Otra de las últimas iniciativas en torno al carbono ha nacido en Jaén a través del Grupo Operativo ABSORCABOLIVO, formado por el Grupo Consule, la Universidad de Jaén, la Sociedad Cooperativa Andaluza Santa Teresa de Jesús y la Fundación del Común de Segura (HUB Territorial de Innovación), va a desarrollar un estándar de certificación de Créditos de Carbono accesible y de alta escalabilidad en el sector del Olivar.

Conocedoras estas cuatro entidades de los desafíos a los que el sector del olivar en general, y en particular el olivar tradicional, se enfrentan en la actualidad, se han unido aportando sus conocimientos y potencialidades técnicas para trabajar en el desarrollo de un estándar de certificación de créditos de carbono en el olivar que pueda ser ofertado con garantías en el mercado voluntario del Carbono.

La Universidad de Jaén, a través de la Unidad Funcional de Ecología, cuyo responsable es el catedrático Roberto García Ruiz,  del Instituto Universitario de Investigación en el olivar y aceites de oliva (INUO)  y el laboratorio INTELLFOO, al frente del cual está el catedrático Francisco Ramón Feito Higueruela, se han unido con la Consultora Grupo CONSULE, La S.C.A. Santa Teresa de Jesús y la Fundación del Común de Segura para desarrollar un estándar que certifique el incremento del Carbono orgánico almacenado en los suelos del olivar, y que esto pueda suponer una fuente de ingresos a los olivareros, especialmente en áreas donde los gastos de producción, la sensibilidad edáfica a la erosión y la competencia intracultivo entre otros, pueda suponer un futuro incierto de este sector productivo rural.
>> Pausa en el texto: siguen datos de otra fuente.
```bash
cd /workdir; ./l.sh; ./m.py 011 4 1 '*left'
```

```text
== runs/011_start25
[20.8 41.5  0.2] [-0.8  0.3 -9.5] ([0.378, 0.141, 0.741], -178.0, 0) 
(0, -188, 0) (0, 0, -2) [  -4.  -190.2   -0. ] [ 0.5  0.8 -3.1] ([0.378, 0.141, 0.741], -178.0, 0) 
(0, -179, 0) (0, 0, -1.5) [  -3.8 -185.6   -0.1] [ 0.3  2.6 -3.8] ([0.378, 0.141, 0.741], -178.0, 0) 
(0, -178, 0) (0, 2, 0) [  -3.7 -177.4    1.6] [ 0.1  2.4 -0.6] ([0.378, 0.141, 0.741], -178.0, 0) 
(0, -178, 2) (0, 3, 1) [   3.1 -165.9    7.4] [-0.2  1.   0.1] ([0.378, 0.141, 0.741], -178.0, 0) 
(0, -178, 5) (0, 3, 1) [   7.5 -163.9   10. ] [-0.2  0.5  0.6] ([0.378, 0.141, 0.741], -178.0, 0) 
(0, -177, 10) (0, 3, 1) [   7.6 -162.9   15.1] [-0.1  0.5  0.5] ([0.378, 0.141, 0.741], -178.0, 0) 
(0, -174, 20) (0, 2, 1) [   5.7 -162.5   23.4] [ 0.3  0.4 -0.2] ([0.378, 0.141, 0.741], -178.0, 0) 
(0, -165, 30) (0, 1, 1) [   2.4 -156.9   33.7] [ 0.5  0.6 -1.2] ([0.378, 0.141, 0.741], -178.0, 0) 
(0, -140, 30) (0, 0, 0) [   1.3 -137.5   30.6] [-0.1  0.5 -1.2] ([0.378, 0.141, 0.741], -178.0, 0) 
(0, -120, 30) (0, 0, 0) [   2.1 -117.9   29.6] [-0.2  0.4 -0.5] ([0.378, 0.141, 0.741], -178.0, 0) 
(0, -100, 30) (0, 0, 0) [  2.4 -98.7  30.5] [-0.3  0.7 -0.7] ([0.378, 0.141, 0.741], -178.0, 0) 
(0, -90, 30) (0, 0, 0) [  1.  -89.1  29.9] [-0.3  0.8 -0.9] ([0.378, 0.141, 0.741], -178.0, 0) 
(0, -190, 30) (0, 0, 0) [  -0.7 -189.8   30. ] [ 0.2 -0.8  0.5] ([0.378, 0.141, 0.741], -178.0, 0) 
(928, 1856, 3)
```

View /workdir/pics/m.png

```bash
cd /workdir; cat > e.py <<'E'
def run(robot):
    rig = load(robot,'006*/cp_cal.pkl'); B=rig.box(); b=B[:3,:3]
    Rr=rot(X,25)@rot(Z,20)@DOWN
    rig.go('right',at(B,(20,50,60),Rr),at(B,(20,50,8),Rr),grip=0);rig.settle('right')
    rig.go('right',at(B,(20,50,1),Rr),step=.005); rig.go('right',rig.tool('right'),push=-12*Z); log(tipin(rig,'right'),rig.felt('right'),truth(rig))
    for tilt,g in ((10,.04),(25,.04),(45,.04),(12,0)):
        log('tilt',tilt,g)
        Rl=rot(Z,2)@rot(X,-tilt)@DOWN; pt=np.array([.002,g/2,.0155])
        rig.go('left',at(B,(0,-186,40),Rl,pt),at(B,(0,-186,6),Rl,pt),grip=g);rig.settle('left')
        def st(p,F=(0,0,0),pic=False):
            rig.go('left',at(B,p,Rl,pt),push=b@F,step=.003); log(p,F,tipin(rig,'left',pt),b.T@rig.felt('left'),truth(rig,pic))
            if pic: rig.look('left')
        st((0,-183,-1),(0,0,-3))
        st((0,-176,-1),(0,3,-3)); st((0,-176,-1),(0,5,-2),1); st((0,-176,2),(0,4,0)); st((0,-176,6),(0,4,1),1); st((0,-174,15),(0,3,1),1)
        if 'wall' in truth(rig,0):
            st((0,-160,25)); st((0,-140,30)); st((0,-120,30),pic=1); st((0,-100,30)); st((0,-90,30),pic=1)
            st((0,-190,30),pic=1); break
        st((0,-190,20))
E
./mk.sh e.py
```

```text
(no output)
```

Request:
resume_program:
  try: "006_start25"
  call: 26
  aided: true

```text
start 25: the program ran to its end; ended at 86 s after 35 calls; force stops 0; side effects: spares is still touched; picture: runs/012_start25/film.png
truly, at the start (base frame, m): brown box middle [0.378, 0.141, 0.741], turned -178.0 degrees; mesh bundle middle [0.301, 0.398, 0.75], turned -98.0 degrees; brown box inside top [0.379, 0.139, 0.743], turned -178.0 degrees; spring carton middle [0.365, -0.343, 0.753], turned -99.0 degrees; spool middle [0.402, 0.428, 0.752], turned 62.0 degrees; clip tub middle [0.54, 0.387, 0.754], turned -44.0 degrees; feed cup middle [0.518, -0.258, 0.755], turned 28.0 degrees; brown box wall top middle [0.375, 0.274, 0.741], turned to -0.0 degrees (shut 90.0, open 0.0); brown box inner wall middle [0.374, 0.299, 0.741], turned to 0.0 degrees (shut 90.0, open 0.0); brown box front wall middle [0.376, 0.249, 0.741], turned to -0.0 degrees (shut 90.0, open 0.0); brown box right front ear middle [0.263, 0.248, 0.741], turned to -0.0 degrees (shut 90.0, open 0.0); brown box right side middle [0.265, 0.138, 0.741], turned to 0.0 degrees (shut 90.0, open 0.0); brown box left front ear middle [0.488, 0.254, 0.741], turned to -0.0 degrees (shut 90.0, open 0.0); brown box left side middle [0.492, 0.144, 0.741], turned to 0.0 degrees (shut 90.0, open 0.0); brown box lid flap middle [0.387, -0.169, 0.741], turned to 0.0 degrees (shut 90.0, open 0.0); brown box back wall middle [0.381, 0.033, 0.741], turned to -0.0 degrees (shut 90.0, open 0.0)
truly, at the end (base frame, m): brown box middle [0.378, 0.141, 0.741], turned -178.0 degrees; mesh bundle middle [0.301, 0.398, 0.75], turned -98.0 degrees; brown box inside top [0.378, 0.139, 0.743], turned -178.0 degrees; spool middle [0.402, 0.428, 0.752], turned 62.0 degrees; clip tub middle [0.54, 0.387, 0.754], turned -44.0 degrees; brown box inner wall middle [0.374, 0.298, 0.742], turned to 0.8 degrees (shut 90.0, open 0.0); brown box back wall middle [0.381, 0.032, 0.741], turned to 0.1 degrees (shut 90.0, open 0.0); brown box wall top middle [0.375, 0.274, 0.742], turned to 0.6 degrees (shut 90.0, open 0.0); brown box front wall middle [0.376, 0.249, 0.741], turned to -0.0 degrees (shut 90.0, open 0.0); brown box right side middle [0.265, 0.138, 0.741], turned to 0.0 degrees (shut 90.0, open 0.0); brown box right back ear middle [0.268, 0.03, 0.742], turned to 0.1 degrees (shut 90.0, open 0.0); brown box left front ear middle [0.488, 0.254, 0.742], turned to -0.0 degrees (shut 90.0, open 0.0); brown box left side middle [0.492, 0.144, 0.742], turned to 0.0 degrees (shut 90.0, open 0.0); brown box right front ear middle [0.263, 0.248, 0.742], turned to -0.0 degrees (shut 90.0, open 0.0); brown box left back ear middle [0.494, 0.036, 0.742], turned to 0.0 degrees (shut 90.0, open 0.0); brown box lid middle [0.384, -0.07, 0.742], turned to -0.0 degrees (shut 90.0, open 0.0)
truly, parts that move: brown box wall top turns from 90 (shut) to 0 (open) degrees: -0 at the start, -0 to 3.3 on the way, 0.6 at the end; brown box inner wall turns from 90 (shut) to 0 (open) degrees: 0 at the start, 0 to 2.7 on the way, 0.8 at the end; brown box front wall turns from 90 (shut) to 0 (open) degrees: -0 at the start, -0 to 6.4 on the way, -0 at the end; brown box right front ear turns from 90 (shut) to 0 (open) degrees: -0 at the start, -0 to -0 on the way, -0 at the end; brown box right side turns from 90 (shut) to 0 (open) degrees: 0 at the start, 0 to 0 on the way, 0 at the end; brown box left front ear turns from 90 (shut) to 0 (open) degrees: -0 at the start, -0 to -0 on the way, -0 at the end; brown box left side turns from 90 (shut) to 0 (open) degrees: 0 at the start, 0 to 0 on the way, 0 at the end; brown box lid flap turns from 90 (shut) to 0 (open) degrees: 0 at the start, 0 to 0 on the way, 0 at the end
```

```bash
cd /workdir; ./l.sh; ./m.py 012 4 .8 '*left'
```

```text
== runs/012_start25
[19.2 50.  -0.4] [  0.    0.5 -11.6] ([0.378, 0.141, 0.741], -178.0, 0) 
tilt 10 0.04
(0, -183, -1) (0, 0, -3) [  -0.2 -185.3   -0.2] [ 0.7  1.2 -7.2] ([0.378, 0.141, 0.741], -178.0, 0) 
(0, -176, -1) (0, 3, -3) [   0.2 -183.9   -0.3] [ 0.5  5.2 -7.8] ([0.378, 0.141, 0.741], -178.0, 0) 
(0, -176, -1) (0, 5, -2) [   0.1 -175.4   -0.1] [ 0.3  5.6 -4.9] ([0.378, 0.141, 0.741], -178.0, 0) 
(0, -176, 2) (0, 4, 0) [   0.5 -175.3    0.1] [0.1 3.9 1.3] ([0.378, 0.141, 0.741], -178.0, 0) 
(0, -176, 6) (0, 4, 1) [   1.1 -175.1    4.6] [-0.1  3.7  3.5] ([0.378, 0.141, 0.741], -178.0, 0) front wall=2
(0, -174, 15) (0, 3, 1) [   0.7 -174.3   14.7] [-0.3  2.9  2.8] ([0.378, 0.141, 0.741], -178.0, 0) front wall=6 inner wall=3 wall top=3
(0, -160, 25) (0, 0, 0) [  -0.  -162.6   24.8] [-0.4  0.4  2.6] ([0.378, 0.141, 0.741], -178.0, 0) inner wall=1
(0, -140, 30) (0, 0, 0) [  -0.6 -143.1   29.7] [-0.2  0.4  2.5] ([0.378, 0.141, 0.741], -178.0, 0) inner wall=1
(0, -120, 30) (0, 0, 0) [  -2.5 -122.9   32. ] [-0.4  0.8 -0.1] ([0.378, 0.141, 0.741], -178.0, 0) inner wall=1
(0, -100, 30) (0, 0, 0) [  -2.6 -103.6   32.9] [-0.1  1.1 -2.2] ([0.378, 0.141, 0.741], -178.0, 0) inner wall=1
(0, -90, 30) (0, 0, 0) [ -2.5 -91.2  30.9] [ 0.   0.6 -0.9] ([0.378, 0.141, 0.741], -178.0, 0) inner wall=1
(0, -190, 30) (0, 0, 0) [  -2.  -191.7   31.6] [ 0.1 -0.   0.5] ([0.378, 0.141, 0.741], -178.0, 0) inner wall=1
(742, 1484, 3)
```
Hacerlo de manera accesible y altamente escalable será otra de las facetas que la UJA va a tratar de facilitar, para llegar al mayor número de agricultores/as y hectáreas con datos de laboratorio y su cotejo con técnicas de teledetección. Desde el pasado mes de marzo de 2024 y hasta el próximo mes de junio de 2025 se desarrollarán las tomas de muestras en fincas tipo, el análisis en laboratorio y análisis de imágenes satélite para comprobar la evolución de las cantidades de carbono almacenados en los suelos del olivar según las distintas prácticas agronómicas recomendadas para tal fin.

Los resultados se irán compartiendo con los agricultores a lo largo de la ejecución del proyecto, como destinatarios últimos de los beneficios que se deriven del mismo, a través de jornadas formativas e informativas que busquen el mayor impacto social.

En un interesante artículo sobre el tema, Juan Sagarna, director del departamento de Sostenibilidad, Calidad e Innovación de Cooperativas Agro-alimentarias de España, ha analizado en detalle todo lo que puede suponer para el sector agrario el acuerdo a nivel europeo sobre certificaciones de carbono y sobre todo las prácticas que se pueden ver más beneficiadas. Según Juan Sagarna, se diferencian cuatro tipos de actuaciones que generarían unidades o certificados diferentes:

-Certificados obtenidos por la eliminación permanente de carbono (almacenamiento de carbono atmosférico o biogénico durante varios siglos).

-Certificados obtenidos por el almacenamiento temporal de carbono en productos duraderos, como los materiales de construcción biogénicos como la madera o similares, con una duración mínima de 35 años.

-Certificados obtenidos por el almacenamiento temporal de carbono procedente de la agricultura o silvicultura de carbono. Algunas de las prácticas interesantes en España podrían ser la restauración de bosques y suelos, las nuevas cubiertas vegetales, la agricultura de conservación, los barbechos mejorados, mejoras en las rotaciones, cambio de herbáceos a leñosos.

-Certificados obtenidos por reducción de las emisiones vinculadas al suelo (procedentes de la agricultura de carbono), que incluyen la reducción de las emisiones de CO2 (menor uso de diésel y energía en las labores agrícolas) y óxido nitroso (gestión de la fertilización) derivadas de la gestión del suelo.

Los agricultores pueden obtener los dos últimos certificados mediante prácticas de agricultura de carbono. El beneficio de estas prácticas debe durar al menos cinco años para ser certificadas.